Как раз в этот миг солнце скрылось за тучей, и единственный луч прорезал воздух, осветив лишь величественные одежды монарха и обезглавленного Хосрулу, и одновременно ясно выхватил из тени очертания серебряного креста, что вспыхнул на груди кровоточившего трупа. Все глаза тогда невольно обратились к воспылавшему символу, который, казалось, разгорелся живым пламенем на лоне гибнувшей массы уже бесформенной плоти. Когда солнце вновь явилось во всём своём блеске, лихие скакуны Зефоранима уже мчали его галопом прочь.

Вся толпа людей теперь устремила взоры вслед колеснице, когда внезапно одна женщина издала громкий вопль и рванулась вперёд, указывая пальцем:

– Обелиск! Обелиск!

И тогда все обернулись к величественной колонне из белого гранита, что сверкала в лучах солнечного света, словно огромная жемчужина: она раскачивалась из стороны в сторону, будто неустойчивый корабль на волнах бушующего моря! От одного взгляда на это чудо вся толпа пришла в неистовство – началась страшная паника и толкотня; король, которого тоже обуял страх, яростно стегал коней, подгоняя их галоп и прорываясь через орущую, воющую толпу, в которой каждый теперь сражался за свою жизнь.

Один только Теос сохранял хладнокровное спокойствие; он схватил друга за руку и вместе они рванулись к ближайшей улице, что вела прочь с площади.
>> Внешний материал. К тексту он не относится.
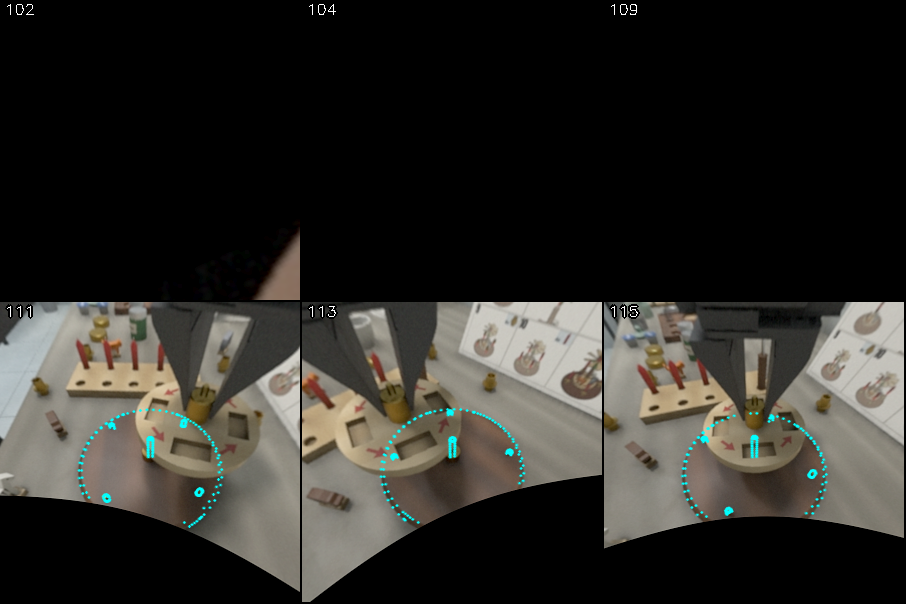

Сах-Лума был бледен, но явно не боялся, он молчал и послушно следовал за Теосом, перед которым толпа странным образом расступалась, как туман от ветра, так что невероятно быстро они успешно добрались до безопасного места.

Обелиск же тем временем сильно накренился, в его основании слышался какой-то треск и шум, будто некие демоны подгрызали его изнутри, затем он начал отчаянно проседать и с грохотом обрушился на мостовую площади! Грохот и треск от его падения разлетелись по всему городу, сотни людей оказались раненными и погребёнными под его обломками. Однако после великого падения камня наступила неожиданная тишина, необъяснимые подземные силы успокоились, и люди перестали давить друг друга, с ужасом глядя на обломки.